Perhaps amusing in retrospect, though, is that Q wasn’t too far off when he spoke of Rare handling a Metroid title. While nobody at Rare ultimately worked on a Metroid game, it was only two years later that Nintendo would reveal a partnership with Texas-based Retro Studios, comprised of a few key figures from Iguana Entertainment (then Acclaim Studios Austin, the developers of the Turok games)…and that partnership would eventually culminate in Metroid Prime, at first a highly controversial concept (Metroid as an FPS? Golly-gee!) that ultimately wound up being one of the most popular GameCube games ever. Nintendo really knew how to pick ’em.
THE RUMOR – Namco is ditching System 12 as an arcade standard before the firm switches to something PS2 based.
THE TRUTH – It would appear Namco’s new arcade board will be loosely based on PS2 hardware, but this won’t be something as similar to the home unit as say, Naomi is to Dreamcast. Sony still has no interest in supporting arcade standards itself–but seems happy to allow long-term partner Namco to do what it can with the Emotion Engine if it’s prepared to cough up the cash.
It’s time to hotlink System16.com again: Namco’s System 12 was an arcade board that essentially ran on a PlayStation without a CD-ROM drive. Unlike other boards like Capcom’s CP System II, the System 12 boards were customized for each game, and did not have swappable cartridges. Among the games that ran on the System 12 were classics like Point Blank 2, Soul Calibur, Tekken Tag Tournament, and uh…Aerosmith: Quest For Fame, among many others.
But this new hardware? Namco weren’t exactly sticking hard and fast to the System 12 in the meantime, as quite a number of their arcade titles needed a bit more oomph than the 12 was able to provide. Titles like Time Crisis 2 ran on the stronger (but more expensive) System 23 and Super System 23 boards, which ran the blistering 166 MHz, 64-bit R4650 CPU (roughly 4 times the power of the PlayStation’s R3000A). But this hardware didn’t have anything to do with the PlayStation 2. That would come later…just about a year later.
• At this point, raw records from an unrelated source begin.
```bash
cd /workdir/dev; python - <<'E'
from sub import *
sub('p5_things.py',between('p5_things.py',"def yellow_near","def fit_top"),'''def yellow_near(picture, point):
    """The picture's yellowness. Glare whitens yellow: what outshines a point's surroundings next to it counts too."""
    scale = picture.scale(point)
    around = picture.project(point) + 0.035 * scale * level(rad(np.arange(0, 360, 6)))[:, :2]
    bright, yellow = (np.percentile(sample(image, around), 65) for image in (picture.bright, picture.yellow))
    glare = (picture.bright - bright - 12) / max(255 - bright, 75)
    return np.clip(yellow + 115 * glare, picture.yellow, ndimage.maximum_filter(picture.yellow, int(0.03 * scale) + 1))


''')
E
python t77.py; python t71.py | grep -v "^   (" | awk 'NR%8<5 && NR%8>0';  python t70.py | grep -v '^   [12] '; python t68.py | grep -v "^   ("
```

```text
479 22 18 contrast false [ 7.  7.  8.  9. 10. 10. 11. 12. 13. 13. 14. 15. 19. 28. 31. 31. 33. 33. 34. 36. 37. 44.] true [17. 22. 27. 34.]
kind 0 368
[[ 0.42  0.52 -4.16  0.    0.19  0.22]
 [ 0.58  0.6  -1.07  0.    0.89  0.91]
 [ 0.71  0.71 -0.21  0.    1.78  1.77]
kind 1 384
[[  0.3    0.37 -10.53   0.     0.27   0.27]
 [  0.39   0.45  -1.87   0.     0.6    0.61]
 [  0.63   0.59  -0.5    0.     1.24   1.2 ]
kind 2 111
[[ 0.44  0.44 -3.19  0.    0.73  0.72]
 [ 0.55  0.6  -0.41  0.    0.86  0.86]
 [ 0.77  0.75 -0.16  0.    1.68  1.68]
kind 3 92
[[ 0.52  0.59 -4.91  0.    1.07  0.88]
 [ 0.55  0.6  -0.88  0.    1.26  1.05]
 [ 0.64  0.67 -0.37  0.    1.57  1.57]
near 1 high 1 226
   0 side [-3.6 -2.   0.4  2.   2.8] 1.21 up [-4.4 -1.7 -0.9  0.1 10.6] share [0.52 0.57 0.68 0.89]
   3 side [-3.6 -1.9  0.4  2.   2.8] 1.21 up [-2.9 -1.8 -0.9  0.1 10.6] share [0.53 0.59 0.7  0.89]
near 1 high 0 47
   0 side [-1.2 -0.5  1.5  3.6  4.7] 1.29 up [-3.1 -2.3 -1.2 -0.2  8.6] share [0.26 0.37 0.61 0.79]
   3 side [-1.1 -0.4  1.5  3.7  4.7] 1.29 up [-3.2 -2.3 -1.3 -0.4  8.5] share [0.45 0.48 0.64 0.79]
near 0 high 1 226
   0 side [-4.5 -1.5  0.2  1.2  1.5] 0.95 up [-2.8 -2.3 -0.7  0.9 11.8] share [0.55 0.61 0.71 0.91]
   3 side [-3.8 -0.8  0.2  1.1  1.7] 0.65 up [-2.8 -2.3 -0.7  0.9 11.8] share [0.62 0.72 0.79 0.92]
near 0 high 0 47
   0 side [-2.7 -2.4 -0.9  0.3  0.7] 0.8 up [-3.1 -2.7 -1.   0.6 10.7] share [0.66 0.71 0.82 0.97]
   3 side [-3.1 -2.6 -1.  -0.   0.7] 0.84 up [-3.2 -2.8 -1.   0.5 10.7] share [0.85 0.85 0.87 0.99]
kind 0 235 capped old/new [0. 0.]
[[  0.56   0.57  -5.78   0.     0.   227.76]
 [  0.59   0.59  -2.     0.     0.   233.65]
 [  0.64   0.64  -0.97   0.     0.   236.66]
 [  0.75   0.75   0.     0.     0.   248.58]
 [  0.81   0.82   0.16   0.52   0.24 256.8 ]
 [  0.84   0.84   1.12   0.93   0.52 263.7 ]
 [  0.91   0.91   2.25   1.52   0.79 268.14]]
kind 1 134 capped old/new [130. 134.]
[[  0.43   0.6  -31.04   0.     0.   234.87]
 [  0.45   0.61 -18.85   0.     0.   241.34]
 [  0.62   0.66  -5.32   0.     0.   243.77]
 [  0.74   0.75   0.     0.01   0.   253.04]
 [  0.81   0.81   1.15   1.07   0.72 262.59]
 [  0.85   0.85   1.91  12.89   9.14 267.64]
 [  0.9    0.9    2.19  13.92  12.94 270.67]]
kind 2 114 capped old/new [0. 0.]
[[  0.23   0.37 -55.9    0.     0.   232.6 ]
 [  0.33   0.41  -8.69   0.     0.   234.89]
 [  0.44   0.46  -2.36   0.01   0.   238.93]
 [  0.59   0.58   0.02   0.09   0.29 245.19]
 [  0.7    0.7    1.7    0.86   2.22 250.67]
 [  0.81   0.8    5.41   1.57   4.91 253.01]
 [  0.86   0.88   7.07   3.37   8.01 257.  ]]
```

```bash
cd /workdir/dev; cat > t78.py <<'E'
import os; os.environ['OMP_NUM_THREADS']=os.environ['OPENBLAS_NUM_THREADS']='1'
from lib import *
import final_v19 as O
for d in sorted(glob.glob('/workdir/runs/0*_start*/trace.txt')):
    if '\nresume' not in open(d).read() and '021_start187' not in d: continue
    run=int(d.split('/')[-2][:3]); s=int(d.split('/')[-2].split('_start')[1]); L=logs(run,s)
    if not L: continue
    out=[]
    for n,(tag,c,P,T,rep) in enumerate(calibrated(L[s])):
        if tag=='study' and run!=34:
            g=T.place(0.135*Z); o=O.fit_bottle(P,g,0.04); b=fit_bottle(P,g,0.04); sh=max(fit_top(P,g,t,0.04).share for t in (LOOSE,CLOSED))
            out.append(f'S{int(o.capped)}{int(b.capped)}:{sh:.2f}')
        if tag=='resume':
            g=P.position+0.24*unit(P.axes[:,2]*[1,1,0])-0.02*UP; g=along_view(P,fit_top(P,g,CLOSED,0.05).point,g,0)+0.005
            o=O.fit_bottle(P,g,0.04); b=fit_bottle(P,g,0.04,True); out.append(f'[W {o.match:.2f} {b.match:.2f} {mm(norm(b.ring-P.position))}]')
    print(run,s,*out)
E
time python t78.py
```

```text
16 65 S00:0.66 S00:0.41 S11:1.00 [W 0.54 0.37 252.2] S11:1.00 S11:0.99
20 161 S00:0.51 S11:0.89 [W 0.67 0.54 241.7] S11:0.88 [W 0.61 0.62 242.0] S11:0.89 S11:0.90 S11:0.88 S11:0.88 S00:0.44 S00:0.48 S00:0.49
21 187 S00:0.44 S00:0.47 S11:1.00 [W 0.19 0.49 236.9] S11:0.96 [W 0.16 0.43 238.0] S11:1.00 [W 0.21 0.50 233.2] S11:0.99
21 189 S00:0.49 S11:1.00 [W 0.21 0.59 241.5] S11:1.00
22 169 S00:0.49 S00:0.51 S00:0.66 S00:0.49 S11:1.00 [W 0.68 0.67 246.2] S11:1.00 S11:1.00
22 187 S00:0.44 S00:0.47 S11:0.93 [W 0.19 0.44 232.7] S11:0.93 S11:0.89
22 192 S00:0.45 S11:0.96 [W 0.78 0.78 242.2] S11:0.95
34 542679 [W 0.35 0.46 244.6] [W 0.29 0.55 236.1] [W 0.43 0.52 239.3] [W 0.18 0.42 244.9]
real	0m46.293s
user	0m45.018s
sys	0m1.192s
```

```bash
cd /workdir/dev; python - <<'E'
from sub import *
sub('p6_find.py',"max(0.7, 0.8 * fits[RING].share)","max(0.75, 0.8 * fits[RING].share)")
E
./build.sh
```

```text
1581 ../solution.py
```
In 2001, Namco debuted System 246, a PlayStation 2-based architecture that ran titles like Vampire Night, Wangan Midnight, and Eighting’s latest Bloody Roar title. The hardware also gave us Soul Calibur 2, Ridge Racer V Arcade Battle, and quite a handful of strange arcade-exclusives that never left Japan. And it looked incredible the whole way. (Except for Capcom Fighting Jam. But we don’t speak of that one…much.)
Namco were almost the only company doing anything with the PS2 in arcades, though. Beyond a handful of revisions of the 246 (including the 256 and Super 256, which were mainly used for Taiko no Tatsujin sequels, Tekken 5, and Time Crisis 4), the only other company that had PS2-based boards was Konami, whose output was – similar to Namco’s – mainly music games, sports games, and…the inscrutable Dog Station, followed by a number of networkable “satellite terminal” games like R.P.M. Red. To my knowledge, few if any of these ever left arcades, let alone Japan. But that’s probably okay. Konami and Namco did more than their share of awesome stuff that went straight to the consoles, after all, and the age of the arcade was very much beginning to fade in the West by then.